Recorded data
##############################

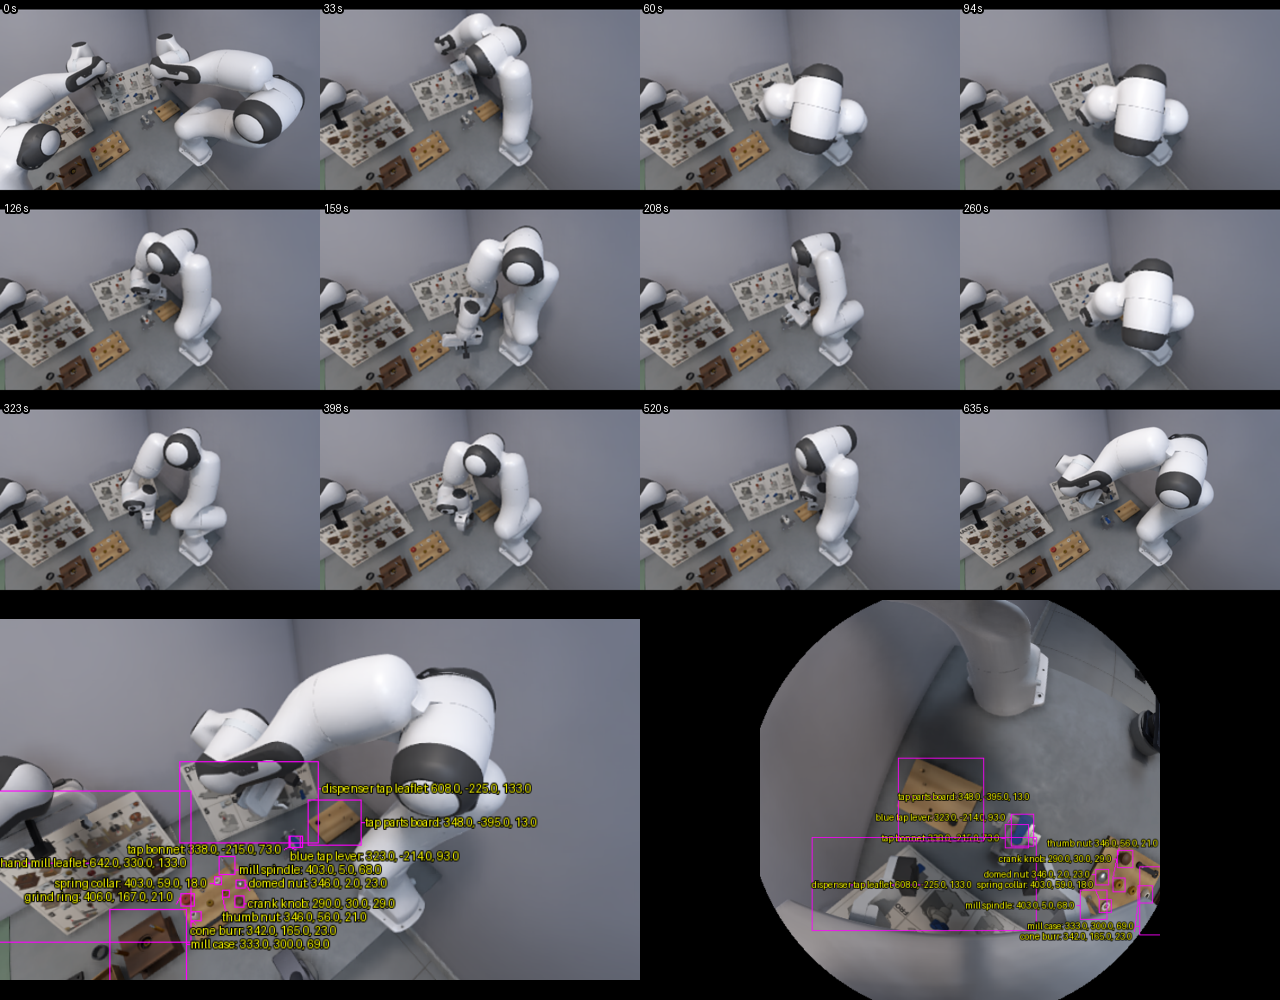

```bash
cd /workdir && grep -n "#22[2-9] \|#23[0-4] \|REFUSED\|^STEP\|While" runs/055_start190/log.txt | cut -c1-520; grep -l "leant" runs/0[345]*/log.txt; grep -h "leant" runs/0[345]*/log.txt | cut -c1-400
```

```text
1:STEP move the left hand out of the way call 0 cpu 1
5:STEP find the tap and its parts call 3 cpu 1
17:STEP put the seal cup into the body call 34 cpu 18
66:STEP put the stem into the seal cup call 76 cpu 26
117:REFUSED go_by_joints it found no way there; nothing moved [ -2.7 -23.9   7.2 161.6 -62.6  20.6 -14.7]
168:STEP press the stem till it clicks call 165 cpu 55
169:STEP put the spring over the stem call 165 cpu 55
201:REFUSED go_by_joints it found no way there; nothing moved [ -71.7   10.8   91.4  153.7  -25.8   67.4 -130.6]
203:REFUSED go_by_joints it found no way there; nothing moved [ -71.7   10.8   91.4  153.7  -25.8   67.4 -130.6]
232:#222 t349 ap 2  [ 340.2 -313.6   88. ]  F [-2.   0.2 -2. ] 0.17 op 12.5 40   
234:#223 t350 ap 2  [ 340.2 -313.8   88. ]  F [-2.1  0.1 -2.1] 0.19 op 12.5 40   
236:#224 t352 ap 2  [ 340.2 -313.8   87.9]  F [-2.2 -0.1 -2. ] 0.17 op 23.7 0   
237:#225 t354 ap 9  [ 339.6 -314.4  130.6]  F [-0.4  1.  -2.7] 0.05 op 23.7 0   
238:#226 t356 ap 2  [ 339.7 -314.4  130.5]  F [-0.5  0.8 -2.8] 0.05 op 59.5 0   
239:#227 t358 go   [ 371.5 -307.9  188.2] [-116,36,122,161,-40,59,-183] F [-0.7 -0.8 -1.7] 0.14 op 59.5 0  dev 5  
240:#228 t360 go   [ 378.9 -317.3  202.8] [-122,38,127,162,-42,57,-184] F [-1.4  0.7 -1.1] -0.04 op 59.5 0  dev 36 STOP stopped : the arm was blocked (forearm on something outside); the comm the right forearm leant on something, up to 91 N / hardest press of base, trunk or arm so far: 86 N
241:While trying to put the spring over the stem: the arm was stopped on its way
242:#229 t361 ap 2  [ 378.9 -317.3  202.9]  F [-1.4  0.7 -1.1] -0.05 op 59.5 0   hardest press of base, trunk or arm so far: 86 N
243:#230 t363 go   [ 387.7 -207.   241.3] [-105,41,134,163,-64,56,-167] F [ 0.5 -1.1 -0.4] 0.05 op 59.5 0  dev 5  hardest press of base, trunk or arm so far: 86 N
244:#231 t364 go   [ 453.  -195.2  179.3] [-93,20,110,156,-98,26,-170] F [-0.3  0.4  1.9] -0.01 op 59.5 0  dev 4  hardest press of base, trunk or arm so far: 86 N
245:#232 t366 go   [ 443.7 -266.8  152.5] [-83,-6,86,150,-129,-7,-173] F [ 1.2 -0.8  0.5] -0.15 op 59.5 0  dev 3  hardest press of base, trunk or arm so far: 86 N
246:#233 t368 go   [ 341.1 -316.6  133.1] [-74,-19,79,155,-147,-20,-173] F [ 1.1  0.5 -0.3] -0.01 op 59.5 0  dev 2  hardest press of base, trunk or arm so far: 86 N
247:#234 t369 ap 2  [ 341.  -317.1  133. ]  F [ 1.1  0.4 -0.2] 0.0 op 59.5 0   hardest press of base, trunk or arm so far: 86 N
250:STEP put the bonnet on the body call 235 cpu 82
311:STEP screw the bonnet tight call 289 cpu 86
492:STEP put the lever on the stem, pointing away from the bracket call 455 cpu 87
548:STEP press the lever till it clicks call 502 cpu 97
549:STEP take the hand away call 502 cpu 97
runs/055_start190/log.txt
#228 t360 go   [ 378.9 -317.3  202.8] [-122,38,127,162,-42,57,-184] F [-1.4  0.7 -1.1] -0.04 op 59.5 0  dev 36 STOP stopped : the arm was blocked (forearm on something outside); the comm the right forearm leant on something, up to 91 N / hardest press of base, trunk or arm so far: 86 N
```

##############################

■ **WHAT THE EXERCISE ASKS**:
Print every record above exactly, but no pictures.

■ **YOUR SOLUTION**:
```bash
cd /workdir && grep -n "#22[2-9] \|#23[0-4] \|REFUSED\|^STEP\|While" runs/055_start190/log.txt | cut -c1-520; grep -l "leant" runs/0[345]*/log.txt; grep -h "leant" runs/0[345]*/log.txt | cut -c1-400
```

```text
1:STEP move the left hand out of the way call 0 cpu 1
5:STEP find the tap and its parts call 3 cpu 1
17:STEP put the seal cup into the body call 34 cpu 18
66:STEP put the stem into the seal cup call 76 cpu 26
117:REFUSED go_by_joints it found no way there; nothing moved [ -2.7 -23.9   7.2 161.6 -62.6  20.6 -14.7]
168:STEP press the stem till it clicks call 165 cpu 55
169:STEP put the spring over the stem call 165 cpu 55
201:REFUSED go_by_joints it found no way there; nothing moved [ -71.7   10.8   91.4  153.7  -25.8   67.4 -130.6]
203:REFUSED go_by_joints it found no way there; nothing moved [ -71.7   10.8   91.4  153.7  -25.8   67.4 -130.6]
232:#222 t349 ap 2  [ 340.2 -313.6   88. ]  F [-2.   0.2 -2. ] 0.17 op 12.5 40   
234:#223 t350 ap 2  [ 340.2 -313.8   88. ]  F [-2.1  0.1 -2.1] 0.19 op 12.5 40   
236:#224 t352 ap 2  [ 340.2 -313.8   87.9]  F [-2.2 -0.1 -2. ] 0.17 op 23.7 0   
237:#225 t354 ap 9  [ 339.6 -314.4  130.6]  F [-0.4  1.  -2.7] 0.05 op 23.7 0   
238:#226 t356 ap 2  [ 339.7 -314.4  130.5]  F [-0.5  0.8 -2.8] 0.05 op 59.5 0   
239:#227 t358 go   [ 371.5 -307.9  188.2] [-116,36,122,161,-40,59,-183] F [-0.7 -0.8 -1.7] 0.14 op 59.5 0  dev 5  
240:#228 t360 go   [ 378.9 -317.3  202.8] [-122,38,127,162,-42,57,-184] F [-1.4  0.7 -1.1] -0.04 op 59.5 0  dev 36 STOP stopped : the arm was blocked (forearm on something outside); the comm the right forearm leant on something, up to 91 N / hardest press of base, trunk or arm so far: 86 N
241:While trying to put the spring over the stem: the arm was stopped on its way
242:#229 t361 ap 2  [ 378.9 -317.3  202.9]  F [-1.4  0.7 -1.1] -0.05 op 59.5 0   hardest press of base, trunk or arm so far: 86 N
243:#230 t363 go   [ 387.7 -207.   241.3] [-105,41,134,163,-64,56,-167] F [ 0.5 -1.1 -0.4] 0.05 op 59.5 0  dev 5  hardest press of base, trunk or arm so far: 86 N
244:#231 t364 go   [ 453.  -195.2  179.3] [-93,20,110,156,-98,26,-170] F [-0.3  0.4  1.9] -0.01 op 59.5 0  dev 4  hardest press of base, trunk or arm so far: 86 N
245:#232 t366 go   [ 443.7 -266.8  152.5] [-83,-6,86,150,-129,-7,-173] F [ 1.2 -0.8  0.5] -0.15 op 59.5 0  dev 3  hardest press of base, trunk or arm so far: 86 N
246:#233 t368 go   [ 341.1 -316.6  133.1] [-74,-19,79,155,-147,-20,-173] F [ 1.1  0.5 -0.3] -0.01 op 59.5 0  dev 2  hardest press of base, trunk or arm so far: 86 N
247:#234 t369 ap 2  [ 341.  -317.1  133. ]  F [ 1.1  0.4 -0.2] 0.0 op 59.5 0   hardest press of base, trunk or arm so far: 86 N
250:STEP put the bonnet on the body call 235 cpu 82
311:STEP screw the bonnet tight call 289 cpu 86
492:STEP put the lever on the stem, pointing away from the bracket call 455 cpu 87
548:STEP press the lever till it clicks call 502 cpu 97
549:STEP take the hand away call 502 cpu 97
runs/055_start190/log.txt
#228 t360 go   [ 378.9 -317.3  202.8] [-122,38,127,162,-42,57,-184] F [-1.4  0.7 -1.1] -0.04 op 59.5 0  dev 36 STOP stopped : the arm was blocked (forearm on something outside); the comm the right forearm leant on something, up to 91 N / hardest press of base, trunk or arm so far: 86 N
```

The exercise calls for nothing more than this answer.